Racism Isn’t a Problem of ‘a Few Bad Individuals’
The racist abuse directed at England players after the Euro final has been written off as the moral failing of a minority – but in reality it is embedded in the structures and institutions of our society.
In the wake of the racist abuse levelled at young black England players after Sunday’s loss against Italy, I heard the same reaction from many of my non-political, liberal friends: I can’t believe I got swept up in the fun of the football; the country is terrible and its people are uniquely awful.
Notwithstanding the notable British exceptionalism in evidence here—spoiler alert, racism isn’t a uniquely British problem—this line of thinking should concern socialists. In the first instance, racism isn’t such a defining feature of our politics because ‘people are bad’; racism is a defining feature of our politics because it’s reproduced every day by all of our social institutions.
Part of the problem with this way of looking at the world is the individualism at its heart. The idea that society can be divided up into good non-racists and bad racists is one of the founding myths of liberalism.
In this view of history, the bad old Conservatives were in charge for decades before the heroic liberals came to the rescue, ending slavery and building a post-racial society in which everyone was free to pursue their definition of the good. The apparent growth of xenophobia, nationalism, and racism therefore represents some sort of atavistic return to a darker age before good triumphed over evil.
This is a profound misreading of history. It allows liberals to avoid confronting how intimately many of their leading lights were involved with the joint projects of slavery and empire, and the extent to which modern capitalism was built on the processes of value extraction these projects engendered.

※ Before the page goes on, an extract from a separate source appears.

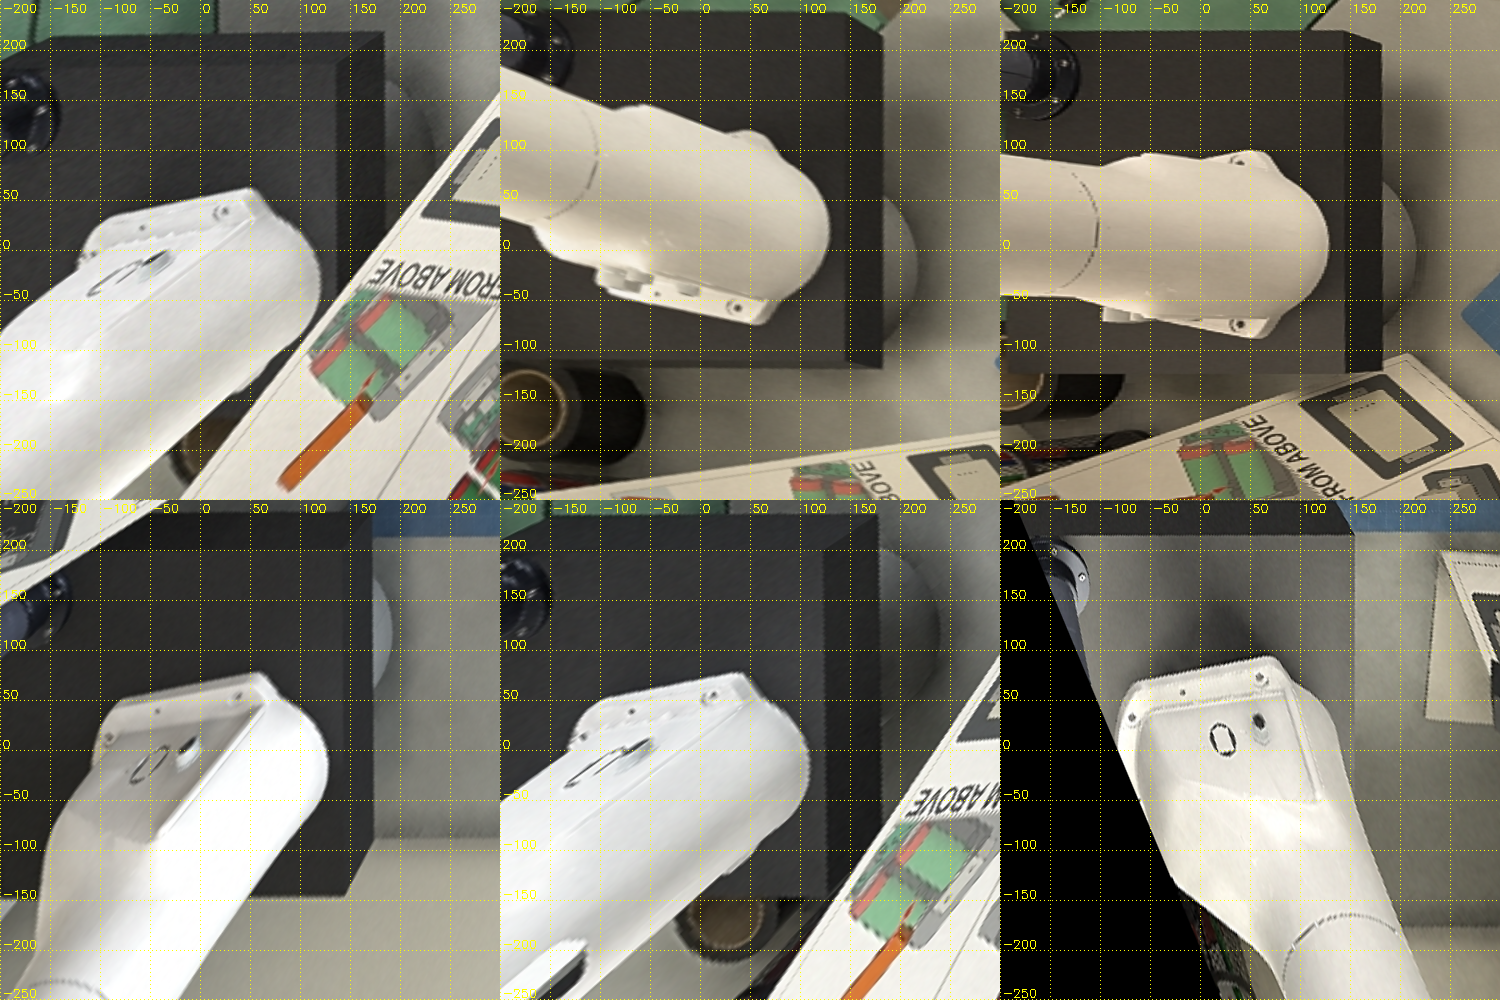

But it is also a profound misreading of humanity. Racism isn’t just a personality trait; it’s an ideology that is woven into the very fabric of our society. This ideology manifests itself in real social relations, and these material social relations reinforce the ideology.
The project of empire, for example, was built on and helped to reproduce an ideology of whiteness within which the backwards, uncivilised people of the world would benefit from a period of benign colonial rule by the more enlightened nations. ‘White’ came to signify progress, rationality, and civility, while ‘black’ came to signify atavism, backwardness and ignorance.
This ideology both justified and disguised the acts of terror that were committed in the name of colonial regimes all over the world. This is the case for, for example, Britain, which committed and then covered up appalling violence during the Mau Mau uprising in Kenya; for France, which started and then forgot about a brutal conflict in Algeria; for Belgium, which turned the Congo into one giant slave labour camp before denying any knowledge of the atrocities committed there.
At the time of independence, rushed through by administrations desperate to wash their hands of the troubles formal empire was creating for them, these states had been ravaged by years of underdevelopment. Then came neo-colonialism which, whether through economic extractivism, political under-representation, or cultural marginalisation, kept many of those states in a position of dependence in the capitalist world system.
Today, institutional racism within our education system means we largely refuse to teach young people about the horrors of empire. Without any familiarity with how the Global South was ravaged by colonialism—and continues to be ravaged by neo-colonialism—many people will uncritically repeat stereotypes about how sub-Saharan Africa is inherently ‘backwards’.
Without any understanding of how the categories of ‘black’ and ‘white’ are produced politically, many will continue to believe that this ‘backwardness’ can be ascribed to some kind of inherent racial inferiority. A small minority of the people who hold these beliefs will then act on them in ways that rightly horrify us, whether through abuse in the streets or leaving monkey emojis as comments on the social media accounts of black footballers.
It’s very easy to look at these overt examples of racism and wonder, first, how anyone could do such a thing and, second, why such terrible people continue to exist in this day and age. Such thinking can even provide comfort, because it allows us to deny all the ways in which we encounter and internalise the ideologies that produce this behaviour every day.
But it also creates a profound problem for those of us who believe that racism, inequality, and injustice are not unavoidable features of human social relations. For socialists, who share a profound belief that—in the words of David Graeber—the world is something we make and could just as easily make differently, the idea that a large minority of people are just bad is a huge obstacle to any liberatory project.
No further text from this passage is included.